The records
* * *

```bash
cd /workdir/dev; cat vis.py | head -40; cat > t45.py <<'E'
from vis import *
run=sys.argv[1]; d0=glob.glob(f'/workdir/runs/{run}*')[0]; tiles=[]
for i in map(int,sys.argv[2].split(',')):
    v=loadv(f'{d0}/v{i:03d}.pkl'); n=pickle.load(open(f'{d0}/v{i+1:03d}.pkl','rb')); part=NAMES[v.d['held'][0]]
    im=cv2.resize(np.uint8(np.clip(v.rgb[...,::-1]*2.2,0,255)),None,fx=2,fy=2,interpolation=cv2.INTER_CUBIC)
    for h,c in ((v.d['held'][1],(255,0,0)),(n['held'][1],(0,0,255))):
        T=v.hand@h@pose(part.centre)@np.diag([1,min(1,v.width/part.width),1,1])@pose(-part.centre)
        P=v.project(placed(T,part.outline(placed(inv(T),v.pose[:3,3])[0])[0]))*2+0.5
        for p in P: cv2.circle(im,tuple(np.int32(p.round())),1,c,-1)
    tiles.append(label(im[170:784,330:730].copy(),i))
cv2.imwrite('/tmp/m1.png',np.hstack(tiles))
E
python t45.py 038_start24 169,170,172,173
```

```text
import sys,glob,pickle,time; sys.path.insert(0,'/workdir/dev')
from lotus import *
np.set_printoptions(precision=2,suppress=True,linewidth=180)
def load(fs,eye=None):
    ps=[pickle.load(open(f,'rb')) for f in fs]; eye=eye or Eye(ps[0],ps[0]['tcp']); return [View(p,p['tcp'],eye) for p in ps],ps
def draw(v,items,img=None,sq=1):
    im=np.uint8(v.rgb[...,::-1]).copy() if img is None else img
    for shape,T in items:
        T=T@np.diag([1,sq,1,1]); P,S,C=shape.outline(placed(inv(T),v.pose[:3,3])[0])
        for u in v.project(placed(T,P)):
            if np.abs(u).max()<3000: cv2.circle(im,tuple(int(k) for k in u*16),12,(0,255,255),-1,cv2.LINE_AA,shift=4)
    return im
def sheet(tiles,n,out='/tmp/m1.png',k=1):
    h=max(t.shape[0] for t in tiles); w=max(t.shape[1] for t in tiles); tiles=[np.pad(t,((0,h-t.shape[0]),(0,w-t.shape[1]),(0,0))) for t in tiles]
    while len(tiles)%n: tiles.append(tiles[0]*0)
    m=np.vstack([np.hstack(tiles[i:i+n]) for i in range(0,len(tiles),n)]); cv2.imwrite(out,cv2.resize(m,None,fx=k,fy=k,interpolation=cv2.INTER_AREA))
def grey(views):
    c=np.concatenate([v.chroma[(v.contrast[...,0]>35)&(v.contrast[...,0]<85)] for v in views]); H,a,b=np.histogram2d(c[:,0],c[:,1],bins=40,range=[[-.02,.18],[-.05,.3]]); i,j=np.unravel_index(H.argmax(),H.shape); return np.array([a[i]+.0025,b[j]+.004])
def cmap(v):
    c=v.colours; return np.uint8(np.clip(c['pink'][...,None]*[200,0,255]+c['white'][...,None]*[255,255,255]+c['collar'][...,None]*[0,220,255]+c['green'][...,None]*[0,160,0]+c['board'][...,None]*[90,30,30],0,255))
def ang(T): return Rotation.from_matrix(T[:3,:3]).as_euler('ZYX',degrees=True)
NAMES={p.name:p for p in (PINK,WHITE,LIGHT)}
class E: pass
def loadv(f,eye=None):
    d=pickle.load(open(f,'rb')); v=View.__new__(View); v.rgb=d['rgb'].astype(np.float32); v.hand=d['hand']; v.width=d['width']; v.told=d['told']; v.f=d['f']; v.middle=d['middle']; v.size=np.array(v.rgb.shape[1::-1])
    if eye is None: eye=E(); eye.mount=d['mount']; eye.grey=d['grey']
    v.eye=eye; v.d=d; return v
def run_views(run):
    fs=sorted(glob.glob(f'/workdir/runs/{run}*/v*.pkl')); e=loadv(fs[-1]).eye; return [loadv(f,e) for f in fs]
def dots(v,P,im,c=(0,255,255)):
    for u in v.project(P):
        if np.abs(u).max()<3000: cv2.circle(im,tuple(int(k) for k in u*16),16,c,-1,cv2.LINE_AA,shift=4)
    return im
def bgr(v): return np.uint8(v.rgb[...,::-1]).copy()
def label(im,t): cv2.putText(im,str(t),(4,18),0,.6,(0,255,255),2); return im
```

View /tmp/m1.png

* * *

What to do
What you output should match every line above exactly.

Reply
```bash
cd /workdir/dev; cat vis.py | head -40; cat > t45.py <<'E'
from vis import *
run=sys.argv[1]; d0=glob.glob(f'/workdir/runs/{run}*')[0]; tiles=[]
for i in map(int,sys.argv[2].split(',')):
    v=loadv(f'{d0}/v{i:03d}.pkl'); n=pickle.load(open(f'{d0}/v{i+1:03d}.pkl','rb')); part=NAMES[v.d['held'][0]]
    im=cv2.resize(np.uint8(np.clip(v.rgb[...,::-1]*2.2,0,255)),None,fx=2,fy=2,interpolation=cv2.INTER_CUBIC)
    for h,c in ((v.d['held'][1],(255,0,0)),(n['held'][1],(0,0,255))):
        T=v.hand@h@pose(part.centre)@np.diag([1,min(1,v.width/part.width),1,1])@pose(-part.centre)
        P=v.project(placed(T,part.outline(placed(inv(T),v.pose[:3,3])[0])[0]))*2+0.5
        for p in P: cv2.circle(im,tuple(np.int32(p.round())),1,c,-1)
    tiles.append(label(im[170:784,330:730].copy(),i))
cv2.imwrite('/tmp/m1.png',np.hstack(tiles))
E
python t45.py 038_start24 169,170,172,173
```

```text
import sys,glob,pickle,time; sys.path.insert(0,'/workdir/dev')
from lotus import *
np.set_printoptions(precision=2,suppress=True,linewidth=180)
def load(fs,eye=None):
    ps=[pickle.load(open(f,'rb')) for f in fs]; eye=eye or Eye(ps[0],ps[0]['tcp']); return [View(p,p['tcp'],eye) for p in ps],ps
def draw(v,items,img=None,sq=1):
    im=np.uint8(v.rgb[...,::-1]).copy() if img is None else img
    for shape,T in items:
        T=T@np.diag([1,sq,1,1]); P,S,C=shape.outline(placed(inv(T),v.pose[:3,3])[0])
        for u in v.project(placed(T,P)):
            if np.abs(u).max()<3000: cv2.circle(im,tuple(int(k) for k in u*16),12,(0,255,255),-1,cv2.LINE_AA,shift=4)
    return im
def sheet(tiles,n,out='/tmp/m1.png',k=1):
    h=max(t.shape[0] for t in tiles); w=max(t.shape[1] for t in tiles); tiles=[np.pad(t,((0,h-t.shape[0]),(0,w-t.shape[1]),(0,0))) for t in tiles]
    while len(tiles)%n: tiles.append(tiles[0]*0)
    m=np.vstack([np.hstack(tiles[i:i+n]) for i in range(0,len(tiles),n)]); cv2.imwrite(out,cv2.resize(m,None,fx=k,fy=k,interpolation=cv2.INTER_AREA))
def grey(views):
    c=np.concatenate([v.chroma[(v.contrast[...,0]>35)&(v.contrast[...,0]<85)] for v in views]); H,a,b=np.histogram2d(c[:,0],c[:,1],bins=40,range=[[-.02,.18],[-.05,.3]]); i,j=np.unravel_index(H.argmax(),H.shape); return np.array([a[i]+.0025,b[j]+.004])
def cmap(v):
    c=v.colours; return np.uint8(np.clip(c['pink'][...,None]*[200,0,255]+c['white'][...,None]*[255,255,255]+c['collar'][...,None]*[0,220,255]+c['green'][...,None]*[0,160,0]+c['board'][...,None]*[90,30,30],0,255))
def ang(T): return Rotation.from_matrix(T[:3,:3]).as_euler('ZYX',degrees=True)
NAMES={p.name:p for p in (PINK,WHITE,LIGHT)}
class E: pass
def loadv(f,eye=None):
    d=pickle.load(open(f,'rb')); v=View.__new__(View); v.rgb=d['rgb'].astype(np.float32); v.hand=d['hand']; v.width=d['width']; v.told=d['told']; v.f=d['f']; v.middle=d['middle']; v.size=np.array(v.rgb.shape[1::-1])
    if eye is None: eye=E(); eye.mount=d['mount']; eye.grey=d['grey']
    v.eye=eye; v.d=d; return v
def run_views(run):
    fs=sorted(glob.glob(f'/workdir/runs/{run}*/v*.pkl')); e=loadv(fs[-1]).eye; return [loadv(f,e) for f in fs]
def dots(v,P,im,c=(0,255,255)):
    for u in v.project(P):
        if np.abs(u).max()<3000: cv2.circle(im,tuple(int(k) for k in u*16),16,c,-1,cv2.LINE_AA,shift=4)
    return im
def bgr(v): return np.uint8(v.rgb[...,::-1]).copy()
def label(im,t): cv2.putText(im,str(t),(4,18),0,.6,(0,255,255),2); return im
```

View /tmp/m1.png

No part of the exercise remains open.